Когда мой автомобиль, обогнув набережную, подъехал к Вердюренам, я велел остановиться. Мне было видно, как на углу улицы Бонапарта190 вышел из омнибуса Бришо191, как он почистил старой газетой ботинки и надел серые перчатки. Я подошел к нему. Его зрение все ухудшалось, и он носил новые очки, такие же дорогие, какие носят в лабораториях; мощные и сложные, как астрономические приборы, казалось, они были привинчены к его глазам; он навел на меня их ослепительные огни — и узнал. Очки были в превосходном состоянии. Но я увидел почти не заметный, бесцветный, судорожный, угасающий, далекий взгляд за этим мощным аппаратом — так в лабораториях, слишком щедро субсидируемых для простых операций, которые там производятся, кладут крошечную издыхающую козявку под самый усовершенствованный аппарат. Я подал полуслепому руку, чтобы он увереннее ступал. «На этот раз мы с вами встречаемся не около большого Шербура, а около маленького Дюнкерка»192. Эта его фраза показалась мне неостроумной — я в ней ничего не понял; и все-таки я не отважился спросить Бришо, что он хочет сказать, — из боязни не столько его презрения, сколько его объяснений. Я сказал, что мне хочется посмотреть гостиную Свана, где он когда-то каждый вечер встречался с Одеттой. «Как, вам известны все эти старые истории? — спросил он. — Это перекликается с тем, что поэт имел полное право назвать „grande spatium mortalis aevi“193.194
Смерть Свана в свое время потрясла меня. Смерть Свана! Сван не играет в этой фразе роль простого дополнения в родительном падеже.

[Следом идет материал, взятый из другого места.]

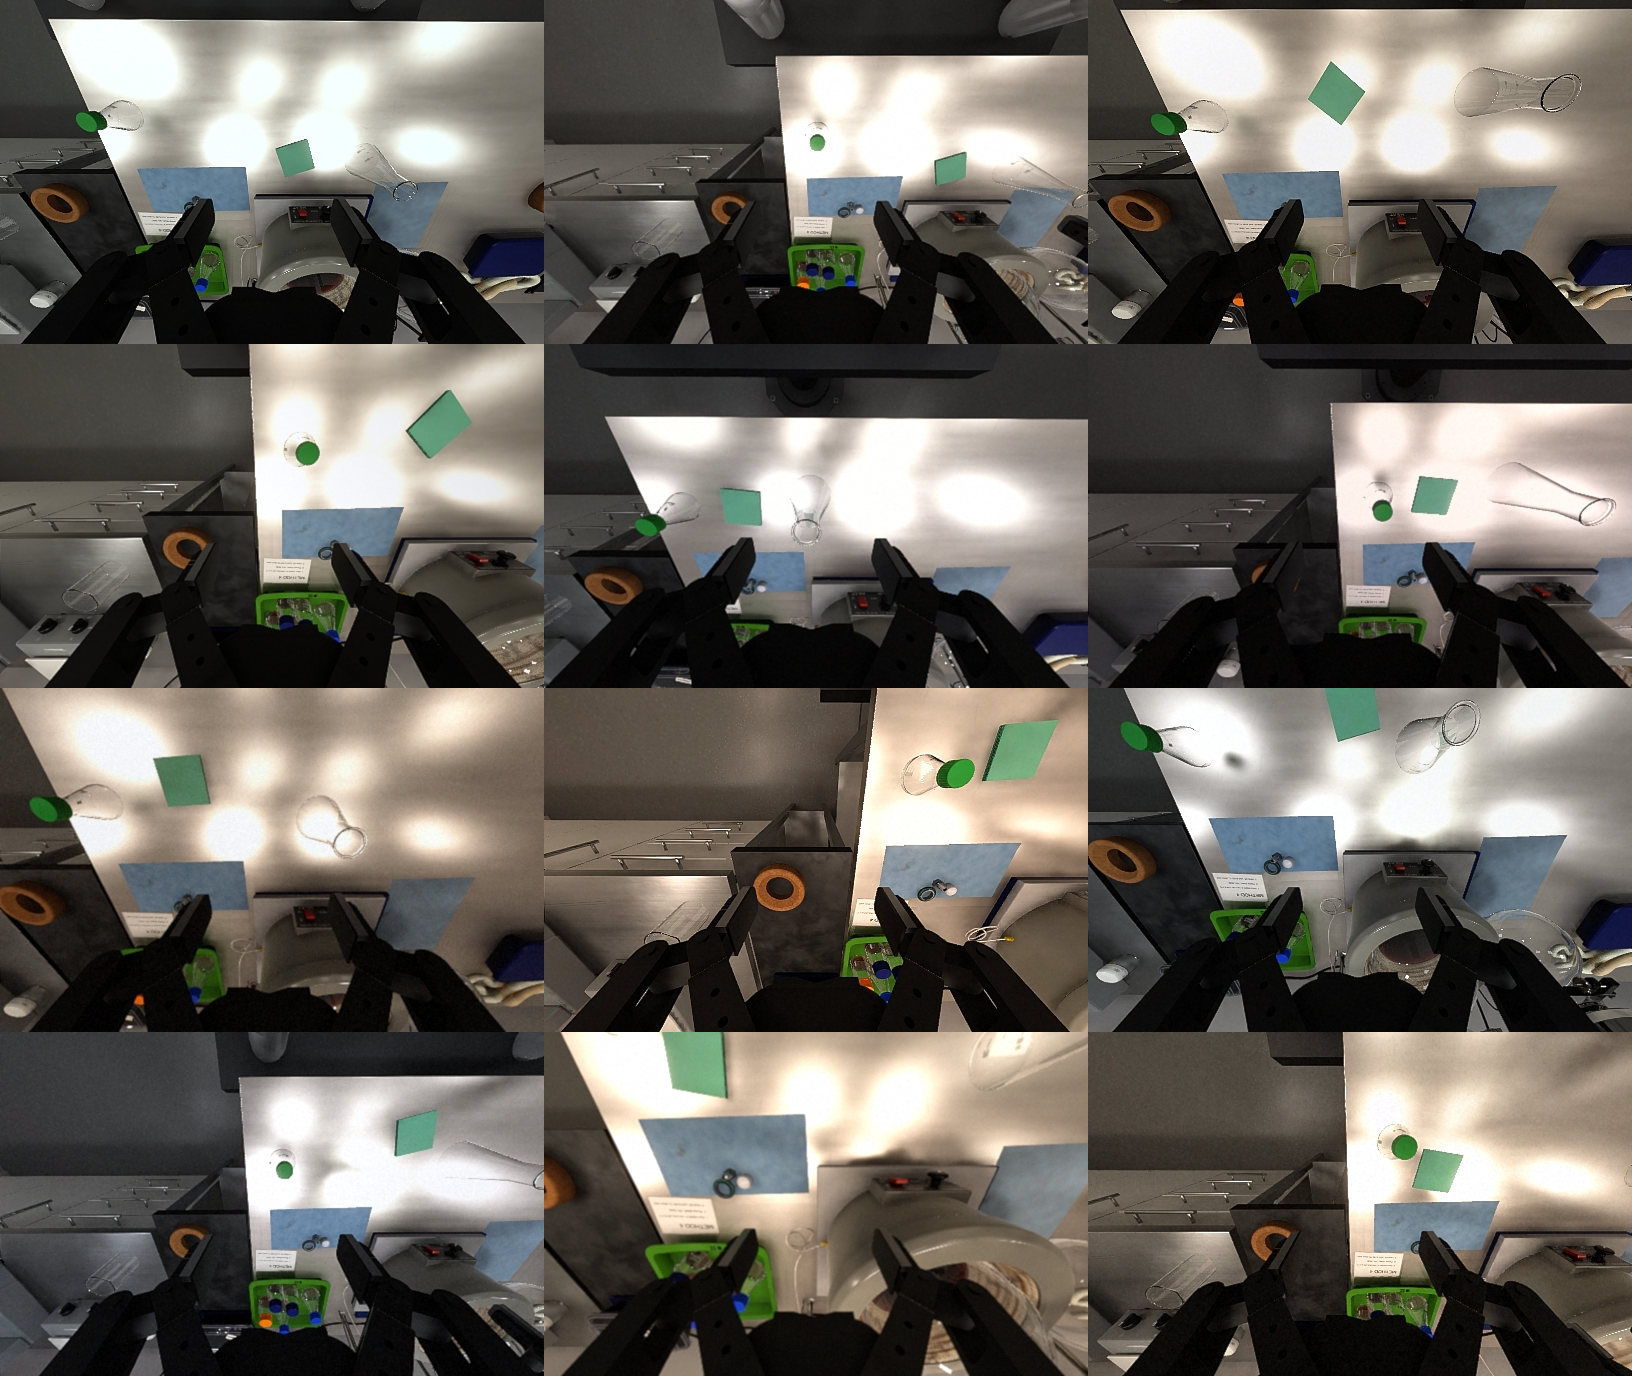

Я слышу в ней отзвук смерти особенной, смерти, которую судьба послала на службу Свану. Когда мы говорим «смерть», мы упрощаем это явление, а ведь смертей почти столько же, сколько людей. Мы не обладаем таким чувством, которое дало бы нам возможность видеть мчащиеся на полной скорости во всех направлениях смерти, смерти деятельные, направляемые судьбой к тому-то и к тому-то. Зачастую это смерти, которые будут совершенно свободны от своих обязанностей только через два — через три года. Они быстро бегут, чтобы забросить рак в живот Свану, потом отправляются по другим целям и возвращаются, только когда операция кончена и надо снова забросить рак. Затем наступает момент, когда мы читаем в «Голуа»195, что здоровье Свана внушало опасения, но что теперь он на пути к выздоровлению. Тогда, за несколько минут до последнего вздоха, точно монахиня, которая ухаживает за вами, вместо того, чтобы вас истребить, смерть окружает наивысшим ореолом навеки застывшее тело, чье сердце перестало биться. Именно это многообразие смертей, таинственность их кругооборота и цвет их зловещей повязки производят такое сильное впечатление, когда мы читаем газетные строчки: «С глубоким прискорбием извещаем о кончине г-на Шарля Свана, умершего в Париже, в своем собственном доме, после тяжелой болезни. Все высоко ценили ум этого парижанина, равно как и его верность друзьям, которых у него было немного, но которым он был предан; о нем пожалеют как в кругах художников и литераторов, так и в кругах Джокей-клоба, где он был одним из самых старинных и самых популярных завсегдатаев. Он был также членом Клуба единомышленников и Сельскохозяйственного клуба. Недавно он вышел из состава членов Клуба на Королевской улице196. Его духовный облик, так же как и его широкая известность, не мог не возбуждать любопытство публики во всем great event197 музыки и живописи, особенно на «вернисажах», неизменным посетителем которых он был вплоть до последних лет, когда он редко выходил из дома. Похороны там-то» — и т. д.